Every day was different as an engineering intern. Some days, she was walking the manufacturing floor. Other days, she was scouring the web for replacement parts. Still other days, Alvarez was out and about, tracking down replacements and implementing them with one of the full-time engineers.
The work challenged Alvarez’s fledgling skills as a sophomore. It also challenged her original perception that she would have to be a biomedical engineer to be in the medical field.
“It’s so cool to see (biomedical and chemical) engineers take all this chemistry knowledge and make something that can affect a patient,” Alvarez said. “But even more surprising to me was that a mechanical engineer can help that process by making sure the machines are running perfectly to create those molecules that make the medicine.”
It was easy for Alvarez to apply Lilly learnings during an operations internship at Avery Dennison last summer. Primed with manufacturing experience from the spring, Alvarez leaned into experiences with flagging and replacing obsolete spare parts and worked to improve the company’s material processing line with new equipment and techniques. She was even able to implement a new operating system, compatible with those already in place, complete with early fault detection and autonomous process control logic.
Alvarez’s experiences are exactly the kind the pharma certificate aims to encourage, said Kimberly Graham, OPP’s senior program manager for pharma and the Lilly Scholars at Purdue program.

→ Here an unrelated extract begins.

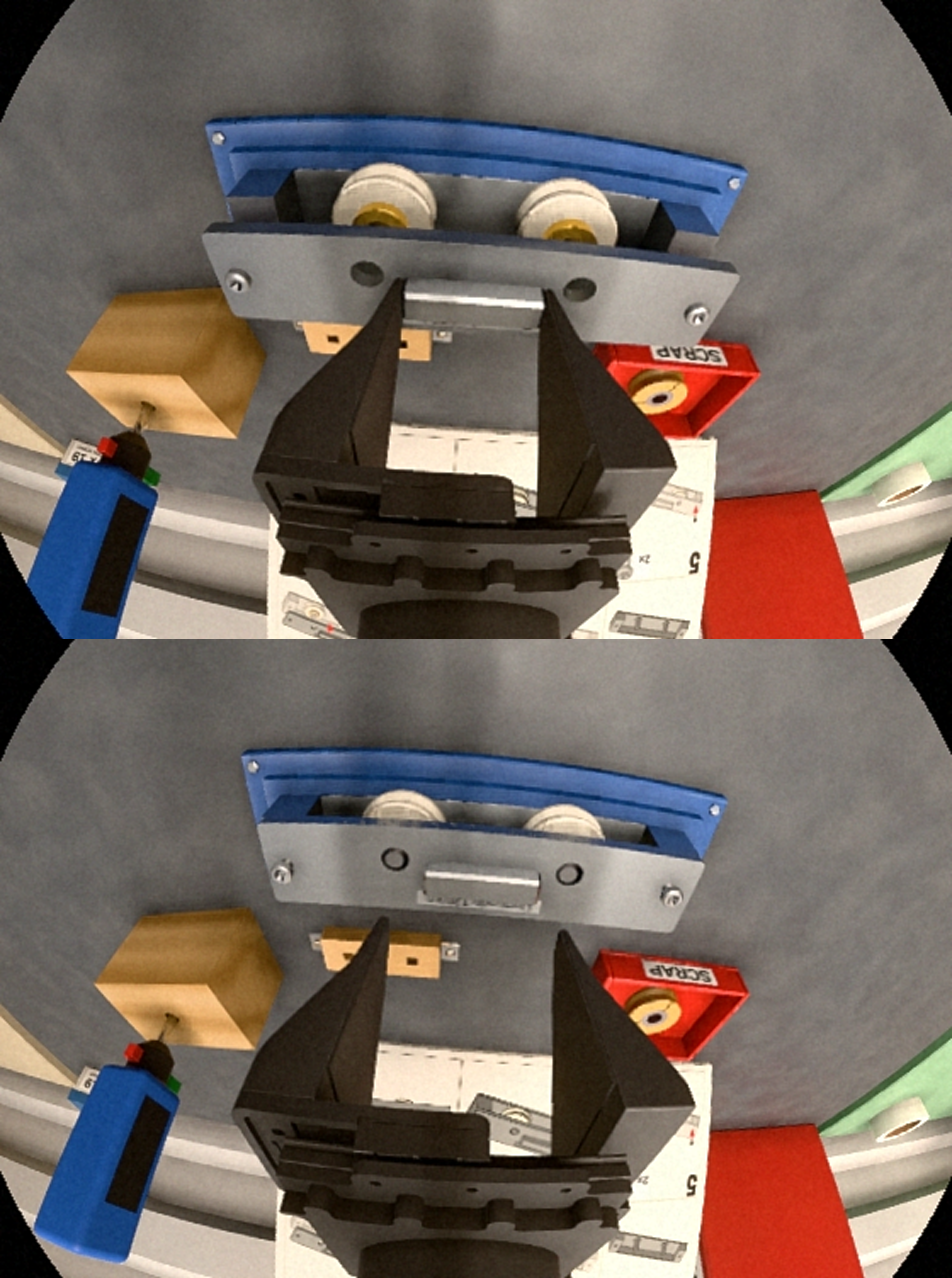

“Having completed internships at Eli Lilly and Company and Avery Dennison and with experience as an undergraduate research assistant, Sophia brings both technical insight and professional maturity to her learning,” Graham said.“I’ve seen her grow significantly throughout her time here at Purdue thus far, becoming a thoughtful, confident engineer ready to make an impact in the pharmaceutical manufacturing space and in peoples’ lives.”